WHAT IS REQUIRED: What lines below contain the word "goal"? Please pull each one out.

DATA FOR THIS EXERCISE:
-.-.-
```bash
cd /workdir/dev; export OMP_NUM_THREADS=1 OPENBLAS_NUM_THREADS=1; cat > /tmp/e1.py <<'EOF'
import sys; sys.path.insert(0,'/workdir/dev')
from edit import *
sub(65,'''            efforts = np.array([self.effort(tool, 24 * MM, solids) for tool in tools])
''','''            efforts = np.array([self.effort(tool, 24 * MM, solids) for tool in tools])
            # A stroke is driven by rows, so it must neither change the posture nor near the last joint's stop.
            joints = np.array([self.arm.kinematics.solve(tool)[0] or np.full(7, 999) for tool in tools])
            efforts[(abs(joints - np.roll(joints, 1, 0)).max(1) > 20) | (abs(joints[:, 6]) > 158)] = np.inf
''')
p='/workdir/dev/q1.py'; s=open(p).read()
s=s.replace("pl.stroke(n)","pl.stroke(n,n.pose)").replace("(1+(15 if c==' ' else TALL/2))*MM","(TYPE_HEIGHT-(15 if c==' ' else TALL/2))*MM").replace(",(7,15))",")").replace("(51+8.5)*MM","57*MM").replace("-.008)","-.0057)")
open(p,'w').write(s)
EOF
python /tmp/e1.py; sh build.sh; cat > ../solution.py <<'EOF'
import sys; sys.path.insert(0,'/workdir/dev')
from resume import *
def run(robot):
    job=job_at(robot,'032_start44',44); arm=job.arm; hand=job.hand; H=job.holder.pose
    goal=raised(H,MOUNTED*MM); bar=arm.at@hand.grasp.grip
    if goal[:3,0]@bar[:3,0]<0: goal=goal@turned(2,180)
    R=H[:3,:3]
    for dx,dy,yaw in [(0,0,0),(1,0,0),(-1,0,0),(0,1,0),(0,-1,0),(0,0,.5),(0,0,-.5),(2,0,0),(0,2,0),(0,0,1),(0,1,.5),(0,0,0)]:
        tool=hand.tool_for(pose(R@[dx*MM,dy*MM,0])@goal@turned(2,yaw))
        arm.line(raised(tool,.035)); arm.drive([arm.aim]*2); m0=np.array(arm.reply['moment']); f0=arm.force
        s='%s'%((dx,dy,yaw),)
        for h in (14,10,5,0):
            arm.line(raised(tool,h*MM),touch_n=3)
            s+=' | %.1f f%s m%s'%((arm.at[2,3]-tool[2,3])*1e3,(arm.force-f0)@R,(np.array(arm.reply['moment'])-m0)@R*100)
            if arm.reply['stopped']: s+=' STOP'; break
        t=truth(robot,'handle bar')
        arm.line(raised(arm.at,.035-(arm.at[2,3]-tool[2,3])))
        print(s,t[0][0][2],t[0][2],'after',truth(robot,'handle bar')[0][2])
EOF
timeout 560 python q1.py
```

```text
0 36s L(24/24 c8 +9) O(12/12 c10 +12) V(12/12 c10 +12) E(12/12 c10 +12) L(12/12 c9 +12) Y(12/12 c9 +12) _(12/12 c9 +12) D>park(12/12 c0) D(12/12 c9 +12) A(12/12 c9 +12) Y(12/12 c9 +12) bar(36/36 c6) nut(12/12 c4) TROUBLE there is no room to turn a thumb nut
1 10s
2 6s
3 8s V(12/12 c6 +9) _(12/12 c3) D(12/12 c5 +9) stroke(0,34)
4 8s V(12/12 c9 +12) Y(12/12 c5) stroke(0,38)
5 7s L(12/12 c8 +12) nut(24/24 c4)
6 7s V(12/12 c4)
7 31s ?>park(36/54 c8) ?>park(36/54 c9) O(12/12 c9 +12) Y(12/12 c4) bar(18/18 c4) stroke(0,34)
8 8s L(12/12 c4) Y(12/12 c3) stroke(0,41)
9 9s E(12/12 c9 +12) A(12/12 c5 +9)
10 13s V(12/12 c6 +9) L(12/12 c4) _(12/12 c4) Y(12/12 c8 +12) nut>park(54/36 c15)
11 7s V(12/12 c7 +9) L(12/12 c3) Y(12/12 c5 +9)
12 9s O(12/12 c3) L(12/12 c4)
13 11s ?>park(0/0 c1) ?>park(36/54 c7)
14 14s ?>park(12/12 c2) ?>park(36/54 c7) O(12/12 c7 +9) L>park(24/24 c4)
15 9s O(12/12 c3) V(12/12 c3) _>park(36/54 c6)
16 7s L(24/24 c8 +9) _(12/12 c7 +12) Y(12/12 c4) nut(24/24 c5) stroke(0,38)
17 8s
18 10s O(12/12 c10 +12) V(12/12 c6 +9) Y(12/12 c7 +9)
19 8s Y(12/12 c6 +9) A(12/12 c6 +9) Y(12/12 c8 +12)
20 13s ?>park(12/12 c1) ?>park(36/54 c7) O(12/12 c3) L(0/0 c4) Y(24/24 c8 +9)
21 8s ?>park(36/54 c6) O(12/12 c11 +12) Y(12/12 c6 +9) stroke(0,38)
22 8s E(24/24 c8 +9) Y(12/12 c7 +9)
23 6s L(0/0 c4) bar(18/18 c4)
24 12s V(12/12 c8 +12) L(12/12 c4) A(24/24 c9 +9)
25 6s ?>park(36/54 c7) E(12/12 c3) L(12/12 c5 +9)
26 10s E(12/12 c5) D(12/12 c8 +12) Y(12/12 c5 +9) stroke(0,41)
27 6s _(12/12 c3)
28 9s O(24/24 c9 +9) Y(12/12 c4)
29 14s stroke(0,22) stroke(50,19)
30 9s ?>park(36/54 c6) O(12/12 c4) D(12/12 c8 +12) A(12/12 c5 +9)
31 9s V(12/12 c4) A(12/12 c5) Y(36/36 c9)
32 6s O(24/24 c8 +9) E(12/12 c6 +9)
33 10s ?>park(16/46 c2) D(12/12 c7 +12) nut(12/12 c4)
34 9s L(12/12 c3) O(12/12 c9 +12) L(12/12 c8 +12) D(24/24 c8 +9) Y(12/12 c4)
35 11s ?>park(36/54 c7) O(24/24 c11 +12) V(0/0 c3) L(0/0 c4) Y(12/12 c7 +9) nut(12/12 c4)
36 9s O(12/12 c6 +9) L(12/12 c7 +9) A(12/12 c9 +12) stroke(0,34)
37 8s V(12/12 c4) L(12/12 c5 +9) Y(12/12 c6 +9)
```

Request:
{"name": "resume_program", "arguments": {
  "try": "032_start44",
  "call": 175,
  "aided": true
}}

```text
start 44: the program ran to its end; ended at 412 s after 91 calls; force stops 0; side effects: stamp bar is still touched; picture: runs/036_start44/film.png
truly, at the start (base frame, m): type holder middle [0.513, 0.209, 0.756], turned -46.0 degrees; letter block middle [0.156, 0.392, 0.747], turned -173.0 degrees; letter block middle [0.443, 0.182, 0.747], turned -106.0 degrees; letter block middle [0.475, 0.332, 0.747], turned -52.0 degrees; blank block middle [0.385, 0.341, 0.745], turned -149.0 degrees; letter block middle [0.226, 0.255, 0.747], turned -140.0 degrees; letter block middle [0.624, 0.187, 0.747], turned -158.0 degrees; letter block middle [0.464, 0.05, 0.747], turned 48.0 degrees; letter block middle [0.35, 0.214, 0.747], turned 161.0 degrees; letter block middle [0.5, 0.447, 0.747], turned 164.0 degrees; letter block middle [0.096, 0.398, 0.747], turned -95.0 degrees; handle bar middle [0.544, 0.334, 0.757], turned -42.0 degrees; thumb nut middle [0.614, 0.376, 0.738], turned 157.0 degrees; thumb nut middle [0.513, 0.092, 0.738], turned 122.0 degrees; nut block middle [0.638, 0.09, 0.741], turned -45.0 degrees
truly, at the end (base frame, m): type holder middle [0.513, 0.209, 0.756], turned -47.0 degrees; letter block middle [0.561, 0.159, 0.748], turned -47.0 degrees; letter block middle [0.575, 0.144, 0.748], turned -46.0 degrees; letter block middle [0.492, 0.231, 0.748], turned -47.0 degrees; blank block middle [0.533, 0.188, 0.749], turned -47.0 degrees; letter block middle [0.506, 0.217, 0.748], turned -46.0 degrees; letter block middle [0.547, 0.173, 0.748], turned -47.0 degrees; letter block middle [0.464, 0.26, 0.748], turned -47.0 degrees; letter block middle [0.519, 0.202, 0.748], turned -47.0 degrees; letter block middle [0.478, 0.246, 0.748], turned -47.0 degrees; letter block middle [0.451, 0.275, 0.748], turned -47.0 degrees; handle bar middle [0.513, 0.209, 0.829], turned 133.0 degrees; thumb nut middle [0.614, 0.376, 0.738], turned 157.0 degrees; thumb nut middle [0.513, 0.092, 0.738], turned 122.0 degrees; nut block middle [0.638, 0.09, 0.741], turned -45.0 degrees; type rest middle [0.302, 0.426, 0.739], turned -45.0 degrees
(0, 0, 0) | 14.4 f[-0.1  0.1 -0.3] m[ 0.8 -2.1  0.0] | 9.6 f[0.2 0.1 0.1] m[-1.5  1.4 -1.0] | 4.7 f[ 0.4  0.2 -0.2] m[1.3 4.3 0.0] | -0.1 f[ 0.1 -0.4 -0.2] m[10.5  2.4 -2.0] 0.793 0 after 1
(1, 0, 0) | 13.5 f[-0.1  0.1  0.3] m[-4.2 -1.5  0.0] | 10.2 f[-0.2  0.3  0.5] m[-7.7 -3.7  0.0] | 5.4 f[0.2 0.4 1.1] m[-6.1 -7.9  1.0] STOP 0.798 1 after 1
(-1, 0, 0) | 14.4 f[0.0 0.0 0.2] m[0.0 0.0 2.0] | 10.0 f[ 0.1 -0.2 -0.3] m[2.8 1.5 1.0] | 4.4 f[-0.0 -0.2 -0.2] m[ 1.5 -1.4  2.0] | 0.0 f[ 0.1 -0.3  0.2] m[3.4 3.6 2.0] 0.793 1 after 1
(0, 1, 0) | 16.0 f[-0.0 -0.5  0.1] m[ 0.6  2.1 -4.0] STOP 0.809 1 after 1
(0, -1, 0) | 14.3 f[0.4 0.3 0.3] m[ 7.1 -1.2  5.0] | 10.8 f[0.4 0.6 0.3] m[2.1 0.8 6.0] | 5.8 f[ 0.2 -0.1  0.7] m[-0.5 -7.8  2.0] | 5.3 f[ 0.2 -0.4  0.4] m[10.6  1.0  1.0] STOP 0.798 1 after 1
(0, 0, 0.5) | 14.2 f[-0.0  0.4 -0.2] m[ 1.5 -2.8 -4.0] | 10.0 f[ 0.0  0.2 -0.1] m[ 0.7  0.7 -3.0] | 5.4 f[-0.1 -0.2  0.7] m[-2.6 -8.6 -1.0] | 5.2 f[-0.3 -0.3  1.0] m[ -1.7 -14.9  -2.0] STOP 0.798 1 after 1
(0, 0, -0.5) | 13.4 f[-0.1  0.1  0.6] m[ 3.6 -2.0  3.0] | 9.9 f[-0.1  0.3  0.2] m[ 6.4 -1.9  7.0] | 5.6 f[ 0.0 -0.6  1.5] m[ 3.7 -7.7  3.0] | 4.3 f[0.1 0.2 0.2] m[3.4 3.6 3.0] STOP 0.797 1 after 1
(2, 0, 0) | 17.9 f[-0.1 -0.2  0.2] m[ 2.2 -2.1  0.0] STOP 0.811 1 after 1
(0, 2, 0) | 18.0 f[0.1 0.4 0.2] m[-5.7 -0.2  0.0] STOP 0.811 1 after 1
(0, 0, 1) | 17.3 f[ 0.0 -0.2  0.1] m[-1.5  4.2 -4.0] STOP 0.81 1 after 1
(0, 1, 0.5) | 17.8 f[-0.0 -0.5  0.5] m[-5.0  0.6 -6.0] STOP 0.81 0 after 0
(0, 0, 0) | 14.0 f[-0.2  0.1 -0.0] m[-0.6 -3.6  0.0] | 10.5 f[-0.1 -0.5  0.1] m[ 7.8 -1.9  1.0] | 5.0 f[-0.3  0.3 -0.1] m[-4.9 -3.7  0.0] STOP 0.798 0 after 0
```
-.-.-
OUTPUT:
    goal=raised(H,MOUNTED*MM); bar=arm.at@hand.grasp.grip
    if goal[:3,0]@bar[:3,0]<0: goal=goal@turned(2,180)
        tool=hand.tool_for(pose(R@[dx*MM,dy*MM,0])@goal@turned(2,yaw))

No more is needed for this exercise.